Natalie KING Awakening Penguin, 2014 272pp NZ$19.99 pbk ISBN 9780143570790 SCIS 1649099
If you are into romantic melodrama with a touch of the supernatural, then you could well get hooked into this story. When young Zelie, a newly-arrived UK immigrant, goes on a school trip to Lake Tekapo where a remote township in the South Island mountain chain can be found and where she now lives, her life is about to change forever. She comes across Katie, an extremely ill, fellow school mate who seems precariously focused on a missing amulet which she sees on the bed of the freezing lake. Zelie, kind-hearted as she is (being burdened by the sudden death of her mother for which she blames herself), reaches into the waters and recovers it. Surprisingly, Katie doesn’t want it and insists that Zelie keeps it, leaving the place quickly. Little does she know that now she is literally possessed by another spirit, the voice of a young man Tamás who has been frozen in this space (the amulet in the lake) since 1918. It is one thing to have an alter ego as it were, but another to have an intimate but separate identity (of the opposite gender) that literally sees through your eyes and constantly communicates, insisting on his needs, his desires and the fulfilment of his story. Zelie initially resists (believing herself to be having a psychotic episode) and tries to remove the necklace but is unable to do so. Over time and circumstance, she begins to empathize with Tamás and believe in his goodness. It is a fraught relationship, especially when Otis, the coolest and hottest guy in the school, seems obsessively focused on Zelie too.

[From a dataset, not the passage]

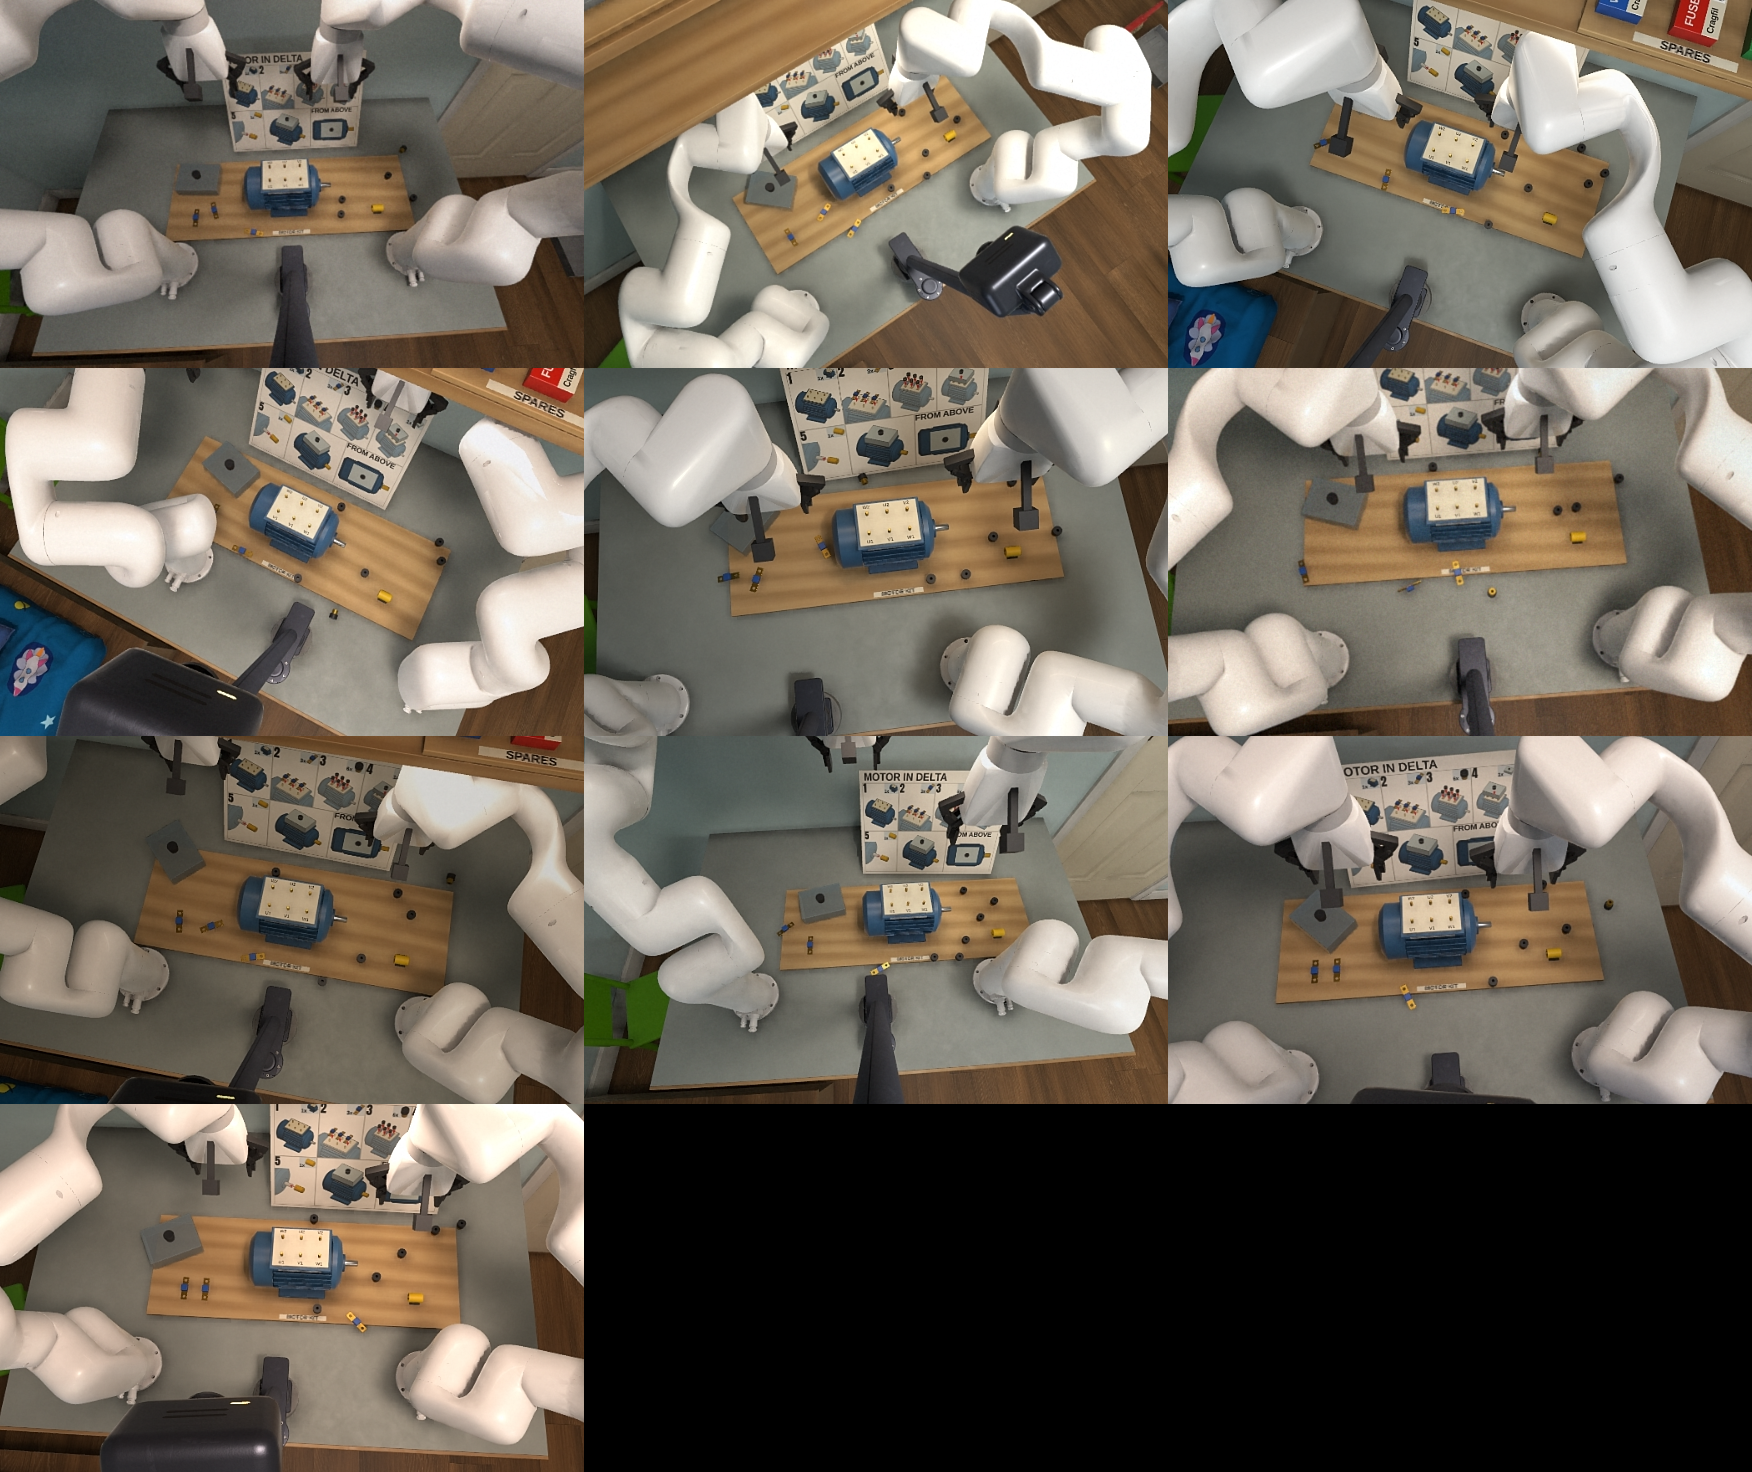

As to be expected, all is not obvious in this story of witching, Guardianship and the desire for power by evil beings. What is the dark mystery behind the story of Tamás; is he evil incarnate or a lost soul struggling with identity issues across time and space? Is Zelie strong enough to cope with the dark side of life and living? High drama it is, where each page bursts with superlatives, but once you are hooked, there is no turning back.